Now Assist in Platform Analytics terms

  • Release version: Zurich
  • Updated May 20, 2026
  • 4 minutes to read
  • Now Assist in Platform Analytics uses terms that describe AI-assisted data exploration, query generation, and the semantic layer that connects natural language questions to instance data.

    Analytics Assist

    A set of Now Assist skills in the Now Assist panel that let users generate data visualizations and export dashboards and visualizations through conversational interactions.

    automated segment

    A segment generated automatically by the system from existing data sources such as reports, dashboards, saved filters, app modules, and indicator sources. Automated segments are created and maintained by the Query Generation Sync Segments scheduled job.

    dimension

    A semantic layer record that represents a column on a database table. Dimensions can follow reference fields across tables.

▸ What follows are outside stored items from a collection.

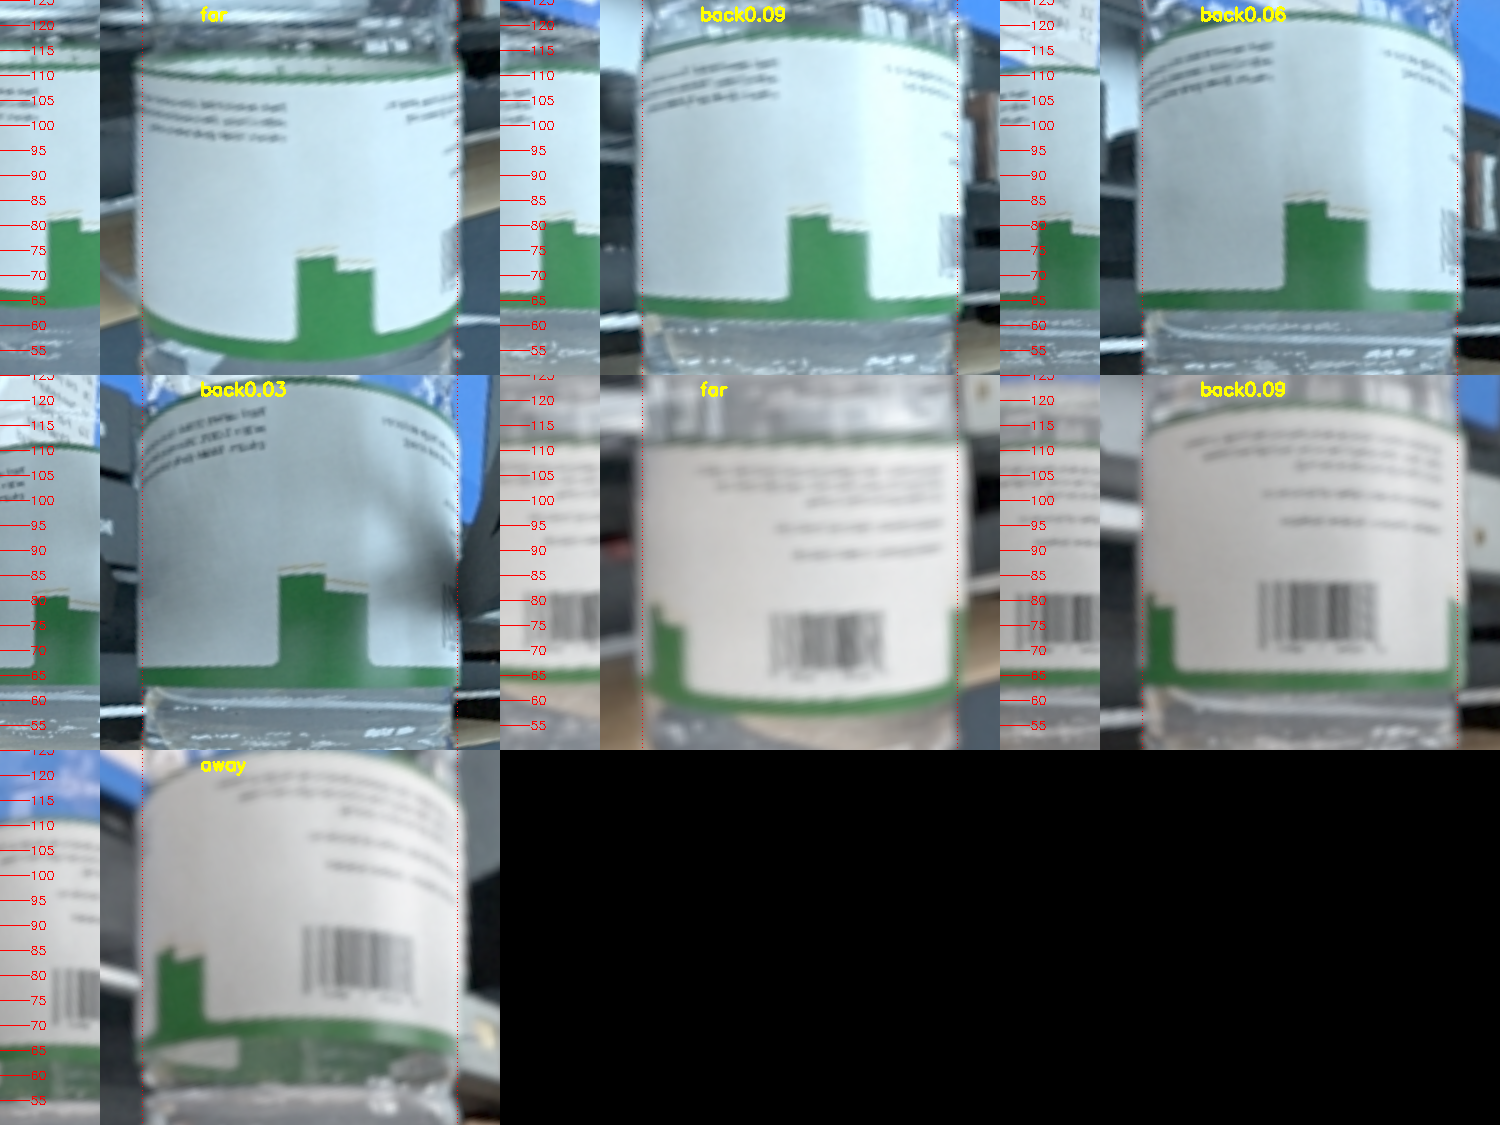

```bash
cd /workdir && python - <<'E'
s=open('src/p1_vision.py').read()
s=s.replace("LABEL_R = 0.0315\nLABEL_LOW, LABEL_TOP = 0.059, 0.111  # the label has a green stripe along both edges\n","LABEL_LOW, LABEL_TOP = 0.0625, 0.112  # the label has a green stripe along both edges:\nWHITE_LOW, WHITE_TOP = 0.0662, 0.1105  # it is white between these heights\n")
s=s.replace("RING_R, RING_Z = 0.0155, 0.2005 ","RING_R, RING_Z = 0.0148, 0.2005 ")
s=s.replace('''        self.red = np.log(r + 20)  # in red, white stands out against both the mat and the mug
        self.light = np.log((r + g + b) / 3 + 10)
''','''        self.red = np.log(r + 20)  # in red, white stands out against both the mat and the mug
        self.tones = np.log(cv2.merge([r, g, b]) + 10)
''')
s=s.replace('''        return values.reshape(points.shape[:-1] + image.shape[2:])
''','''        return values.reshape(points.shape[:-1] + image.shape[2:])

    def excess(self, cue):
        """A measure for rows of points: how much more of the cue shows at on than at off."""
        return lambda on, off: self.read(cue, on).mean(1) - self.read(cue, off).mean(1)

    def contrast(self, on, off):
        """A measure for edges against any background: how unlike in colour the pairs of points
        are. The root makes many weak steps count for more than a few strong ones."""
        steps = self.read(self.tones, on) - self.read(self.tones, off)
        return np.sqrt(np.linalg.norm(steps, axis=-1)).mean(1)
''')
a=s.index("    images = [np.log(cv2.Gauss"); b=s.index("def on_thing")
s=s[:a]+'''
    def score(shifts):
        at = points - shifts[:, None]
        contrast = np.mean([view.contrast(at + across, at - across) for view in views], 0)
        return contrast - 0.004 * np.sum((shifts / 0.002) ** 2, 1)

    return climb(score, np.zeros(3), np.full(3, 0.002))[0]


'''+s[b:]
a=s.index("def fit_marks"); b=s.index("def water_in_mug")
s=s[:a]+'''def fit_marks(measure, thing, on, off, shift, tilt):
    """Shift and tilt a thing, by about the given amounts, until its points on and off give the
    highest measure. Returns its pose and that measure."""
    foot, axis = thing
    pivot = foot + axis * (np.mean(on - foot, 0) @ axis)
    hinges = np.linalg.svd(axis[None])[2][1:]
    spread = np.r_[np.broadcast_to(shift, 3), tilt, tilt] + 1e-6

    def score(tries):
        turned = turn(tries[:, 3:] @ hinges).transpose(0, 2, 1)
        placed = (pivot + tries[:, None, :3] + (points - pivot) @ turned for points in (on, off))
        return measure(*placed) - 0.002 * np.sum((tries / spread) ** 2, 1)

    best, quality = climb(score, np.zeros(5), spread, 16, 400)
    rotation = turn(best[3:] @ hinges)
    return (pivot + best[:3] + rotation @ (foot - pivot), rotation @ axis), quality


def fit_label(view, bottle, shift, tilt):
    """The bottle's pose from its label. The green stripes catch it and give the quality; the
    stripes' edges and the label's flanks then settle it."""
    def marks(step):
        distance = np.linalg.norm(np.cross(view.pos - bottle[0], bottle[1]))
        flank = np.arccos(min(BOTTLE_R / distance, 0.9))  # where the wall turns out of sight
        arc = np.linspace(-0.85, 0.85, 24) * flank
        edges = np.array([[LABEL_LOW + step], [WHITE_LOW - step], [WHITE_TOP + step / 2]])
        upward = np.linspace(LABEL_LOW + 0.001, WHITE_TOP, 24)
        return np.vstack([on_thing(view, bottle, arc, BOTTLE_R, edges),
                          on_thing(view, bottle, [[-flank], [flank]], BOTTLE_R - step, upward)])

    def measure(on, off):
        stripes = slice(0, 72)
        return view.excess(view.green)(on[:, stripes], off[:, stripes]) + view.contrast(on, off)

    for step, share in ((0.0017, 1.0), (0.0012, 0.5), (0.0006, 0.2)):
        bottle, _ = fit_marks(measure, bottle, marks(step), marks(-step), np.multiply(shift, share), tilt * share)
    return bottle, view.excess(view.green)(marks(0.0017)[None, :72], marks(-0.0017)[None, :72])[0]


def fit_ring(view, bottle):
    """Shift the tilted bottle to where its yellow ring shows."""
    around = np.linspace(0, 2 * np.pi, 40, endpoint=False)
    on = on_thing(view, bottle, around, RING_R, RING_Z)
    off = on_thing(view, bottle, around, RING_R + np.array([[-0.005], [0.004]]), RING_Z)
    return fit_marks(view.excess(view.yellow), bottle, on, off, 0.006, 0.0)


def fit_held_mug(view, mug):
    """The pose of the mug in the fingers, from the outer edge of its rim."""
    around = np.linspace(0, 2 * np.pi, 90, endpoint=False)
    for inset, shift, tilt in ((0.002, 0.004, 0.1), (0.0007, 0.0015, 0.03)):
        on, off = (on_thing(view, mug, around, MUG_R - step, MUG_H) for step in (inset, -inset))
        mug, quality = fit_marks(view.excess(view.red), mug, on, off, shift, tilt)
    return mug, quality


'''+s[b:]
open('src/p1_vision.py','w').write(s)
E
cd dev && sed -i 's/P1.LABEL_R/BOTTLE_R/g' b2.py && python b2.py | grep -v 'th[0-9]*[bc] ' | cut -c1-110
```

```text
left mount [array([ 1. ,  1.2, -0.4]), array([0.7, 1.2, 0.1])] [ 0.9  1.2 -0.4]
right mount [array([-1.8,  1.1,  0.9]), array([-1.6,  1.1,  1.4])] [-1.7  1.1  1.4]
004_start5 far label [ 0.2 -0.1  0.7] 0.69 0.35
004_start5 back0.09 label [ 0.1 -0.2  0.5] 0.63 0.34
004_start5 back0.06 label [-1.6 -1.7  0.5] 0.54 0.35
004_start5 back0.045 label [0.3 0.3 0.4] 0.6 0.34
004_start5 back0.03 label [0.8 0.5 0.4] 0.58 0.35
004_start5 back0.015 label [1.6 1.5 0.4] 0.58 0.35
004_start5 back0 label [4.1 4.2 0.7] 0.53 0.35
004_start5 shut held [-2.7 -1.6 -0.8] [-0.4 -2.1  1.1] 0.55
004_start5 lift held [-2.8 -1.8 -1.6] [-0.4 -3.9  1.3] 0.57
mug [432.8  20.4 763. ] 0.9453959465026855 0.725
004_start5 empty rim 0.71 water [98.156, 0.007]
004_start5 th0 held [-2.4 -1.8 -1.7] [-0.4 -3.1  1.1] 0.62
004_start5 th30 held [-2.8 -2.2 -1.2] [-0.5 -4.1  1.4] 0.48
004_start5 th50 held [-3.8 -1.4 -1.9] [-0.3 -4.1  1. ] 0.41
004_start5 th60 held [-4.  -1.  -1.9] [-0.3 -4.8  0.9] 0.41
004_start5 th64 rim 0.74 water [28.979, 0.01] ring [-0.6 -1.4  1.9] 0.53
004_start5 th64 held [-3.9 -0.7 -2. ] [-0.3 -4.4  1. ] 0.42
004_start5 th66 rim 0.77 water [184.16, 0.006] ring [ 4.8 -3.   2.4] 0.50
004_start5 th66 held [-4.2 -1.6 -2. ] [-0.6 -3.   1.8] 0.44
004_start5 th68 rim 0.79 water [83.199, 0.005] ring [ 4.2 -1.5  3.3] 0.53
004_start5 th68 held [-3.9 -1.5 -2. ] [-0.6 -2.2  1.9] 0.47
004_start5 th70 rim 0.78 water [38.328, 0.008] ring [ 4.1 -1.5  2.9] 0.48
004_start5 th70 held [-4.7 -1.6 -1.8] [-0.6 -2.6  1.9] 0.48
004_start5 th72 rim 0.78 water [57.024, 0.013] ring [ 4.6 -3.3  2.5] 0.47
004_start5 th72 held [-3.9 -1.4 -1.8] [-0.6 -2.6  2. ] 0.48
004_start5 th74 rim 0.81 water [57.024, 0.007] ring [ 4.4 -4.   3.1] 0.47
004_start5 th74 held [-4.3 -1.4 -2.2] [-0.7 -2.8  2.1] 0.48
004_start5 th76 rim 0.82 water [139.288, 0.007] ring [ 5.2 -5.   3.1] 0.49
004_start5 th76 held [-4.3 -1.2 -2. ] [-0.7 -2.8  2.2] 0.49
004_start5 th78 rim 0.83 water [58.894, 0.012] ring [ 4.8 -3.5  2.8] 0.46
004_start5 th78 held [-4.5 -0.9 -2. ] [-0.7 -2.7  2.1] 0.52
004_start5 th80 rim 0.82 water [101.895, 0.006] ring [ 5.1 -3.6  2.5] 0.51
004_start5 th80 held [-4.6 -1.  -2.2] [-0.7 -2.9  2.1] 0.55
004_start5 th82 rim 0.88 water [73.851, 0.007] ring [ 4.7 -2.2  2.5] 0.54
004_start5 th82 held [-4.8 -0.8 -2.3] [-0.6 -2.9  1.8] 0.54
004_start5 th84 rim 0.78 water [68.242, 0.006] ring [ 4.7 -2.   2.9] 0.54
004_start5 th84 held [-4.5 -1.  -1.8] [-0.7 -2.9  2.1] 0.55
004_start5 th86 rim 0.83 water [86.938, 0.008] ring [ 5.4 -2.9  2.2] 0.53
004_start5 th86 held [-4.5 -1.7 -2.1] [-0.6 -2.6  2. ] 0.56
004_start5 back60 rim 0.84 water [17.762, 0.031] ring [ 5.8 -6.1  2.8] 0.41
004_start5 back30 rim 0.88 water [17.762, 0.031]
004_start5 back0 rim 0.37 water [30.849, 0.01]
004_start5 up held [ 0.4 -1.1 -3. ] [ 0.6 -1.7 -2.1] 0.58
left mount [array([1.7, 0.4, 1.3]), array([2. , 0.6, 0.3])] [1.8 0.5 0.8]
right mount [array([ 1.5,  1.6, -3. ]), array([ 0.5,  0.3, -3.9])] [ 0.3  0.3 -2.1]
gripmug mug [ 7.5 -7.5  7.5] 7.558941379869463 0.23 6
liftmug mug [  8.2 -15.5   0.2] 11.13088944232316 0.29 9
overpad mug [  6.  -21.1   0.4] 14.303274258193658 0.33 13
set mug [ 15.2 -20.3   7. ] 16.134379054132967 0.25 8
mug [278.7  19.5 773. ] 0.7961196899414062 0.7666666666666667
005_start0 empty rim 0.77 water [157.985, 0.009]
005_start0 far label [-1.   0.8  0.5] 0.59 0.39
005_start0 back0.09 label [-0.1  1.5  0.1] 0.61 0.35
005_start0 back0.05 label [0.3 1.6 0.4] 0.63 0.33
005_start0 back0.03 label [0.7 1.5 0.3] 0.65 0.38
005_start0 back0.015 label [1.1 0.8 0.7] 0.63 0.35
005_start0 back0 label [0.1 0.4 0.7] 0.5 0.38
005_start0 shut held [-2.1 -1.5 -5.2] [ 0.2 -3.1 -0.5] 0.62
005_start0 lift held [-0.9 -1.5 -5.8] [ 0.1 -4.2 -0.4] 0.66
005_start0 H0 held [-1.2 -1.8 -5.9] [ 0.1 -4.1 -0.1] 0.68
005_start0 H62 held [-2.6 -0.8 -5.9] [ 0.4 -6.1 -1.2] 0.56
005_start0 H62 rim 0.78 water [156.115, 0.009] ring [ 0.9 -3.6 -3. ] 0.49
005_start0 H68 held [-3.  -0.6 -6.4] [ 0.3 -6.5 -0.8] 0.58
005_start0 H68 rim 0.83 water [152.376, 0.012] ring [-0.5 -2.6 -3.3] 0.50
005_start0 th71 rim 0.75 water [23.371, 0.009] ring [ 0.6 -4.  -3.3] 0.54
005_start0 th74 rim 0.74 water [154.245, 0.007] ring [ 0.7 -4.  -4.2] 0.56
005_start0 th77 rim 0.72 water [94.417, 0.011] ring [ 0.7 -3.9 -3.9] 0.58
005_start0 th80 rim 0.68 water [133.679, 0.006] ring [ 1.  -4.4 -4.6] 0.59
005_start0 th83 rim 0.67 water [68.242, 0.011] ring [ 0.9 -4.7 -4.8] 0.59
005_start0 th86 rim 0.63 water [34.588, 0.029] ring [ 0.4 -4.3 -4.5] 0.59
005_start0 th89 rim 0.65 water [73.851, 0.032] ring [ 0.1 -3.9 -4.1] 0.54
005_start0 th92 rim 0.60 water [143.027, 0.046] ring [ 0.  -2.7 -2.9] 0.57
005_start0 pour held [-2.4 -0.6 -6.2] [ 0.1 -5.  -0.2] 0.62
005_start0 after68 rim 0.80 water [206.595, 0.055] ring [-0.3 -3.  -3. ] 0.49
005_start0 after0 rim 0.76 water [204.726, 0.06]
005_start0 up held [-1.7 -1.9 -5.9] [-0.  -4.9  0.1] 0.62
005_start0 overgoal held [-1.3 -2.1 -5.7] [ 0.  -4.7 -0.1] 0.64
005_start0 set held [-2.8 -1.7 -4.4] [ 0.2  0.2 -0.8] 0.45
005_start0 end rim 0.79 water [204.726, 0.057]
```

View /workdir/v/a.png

Query Generation uses dimensions to identify the correct fields when processing a natural language question.

    entity

    A semantic layer record that represents a database table. Query Generation uses entities to identify the correct facts table when processing a natural language question.

    executable query

    A query produced by Query Generation that contains the data source, filter conditions, aggregation method, and visualization instructions needed to answer a user's natural language question.

    exploration

    An editable, collaborative document in Now Assist Explorer where users analyze data with AI assistance. An exploration contains questions, AI-generated data visualizations, summaries, and participant commentary.

    exploration creator

    A user who creates a new exploration in Now Assist Explorer. The creator sets the exploration goal, generates the initial data visualizations, and controls sharing rights. Requires the now_assist_explorer_user role or higher.

    exploration goal

    A statement of intent that describes the outcome a user wants to achieve from a data exploration. The goal guides the AI to generate queries and summaries that move the exploration toward that outcome.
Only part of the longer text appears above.